Latin America’s Perpetual Growth Crisis

In yesterday’s post, I discussed how Mexico has fallen back into the same kind of growth stagnation that defined the years leading up to the pandemic. The fact that Mexico is unable to grow is jarring, because it had a massive investment boom in recent years and exports to the US are doing better than ever. Whatever gains are accruing to Mexico from these things, they’re not going to enough people to really make a difference. Private consumption is back to being very weak, which was also the case before COVID.

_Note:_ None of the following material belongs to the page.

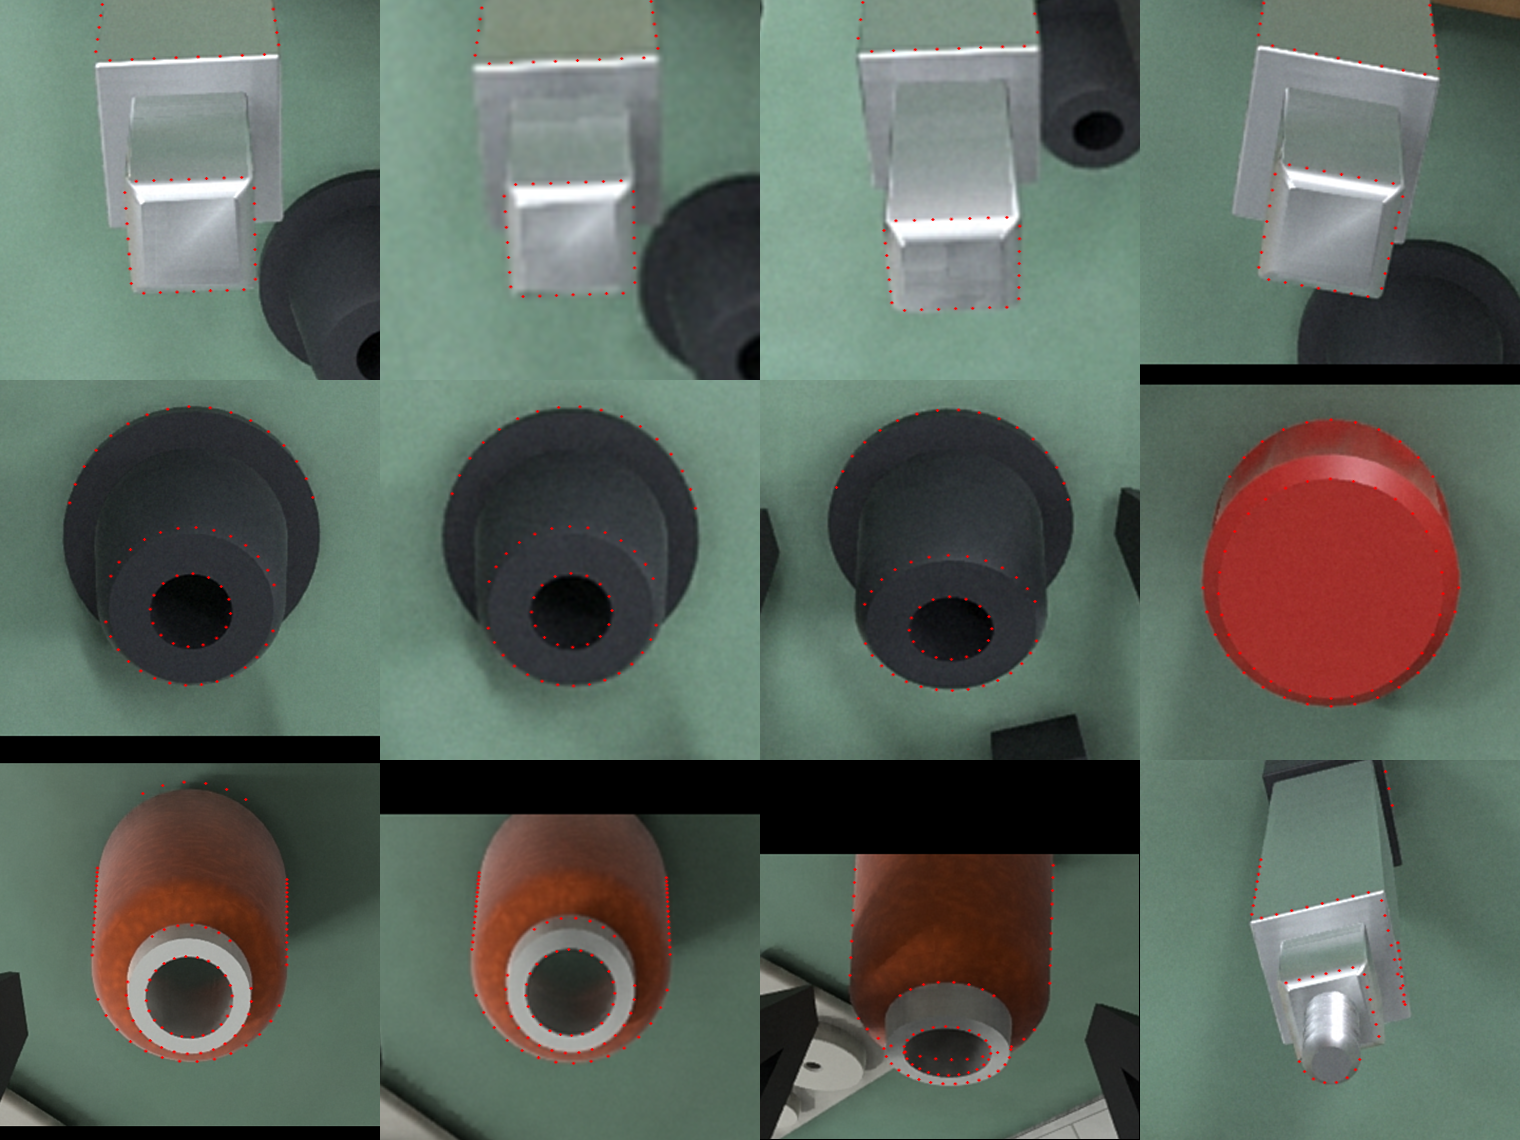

In many ways, Mexico is the pointy edge of the sword for Latin America. It borders the US and is part of USMCA, which gives Mexico a huge advantage over its peers in Latin America. So if Mexico can’t grow, what hope is there for the rest of the region? In today’s follow-up post, I look at real per capita GDP across the region. The truth is that no one in Latin America can remotely match US growth, even though the level of development is lower (which should make it easier to grow fast) and many countries are big commodity exporters. That’s damning and in my opinion comes down to poor governance that allows a narrow elite to capture most of the wealth being created.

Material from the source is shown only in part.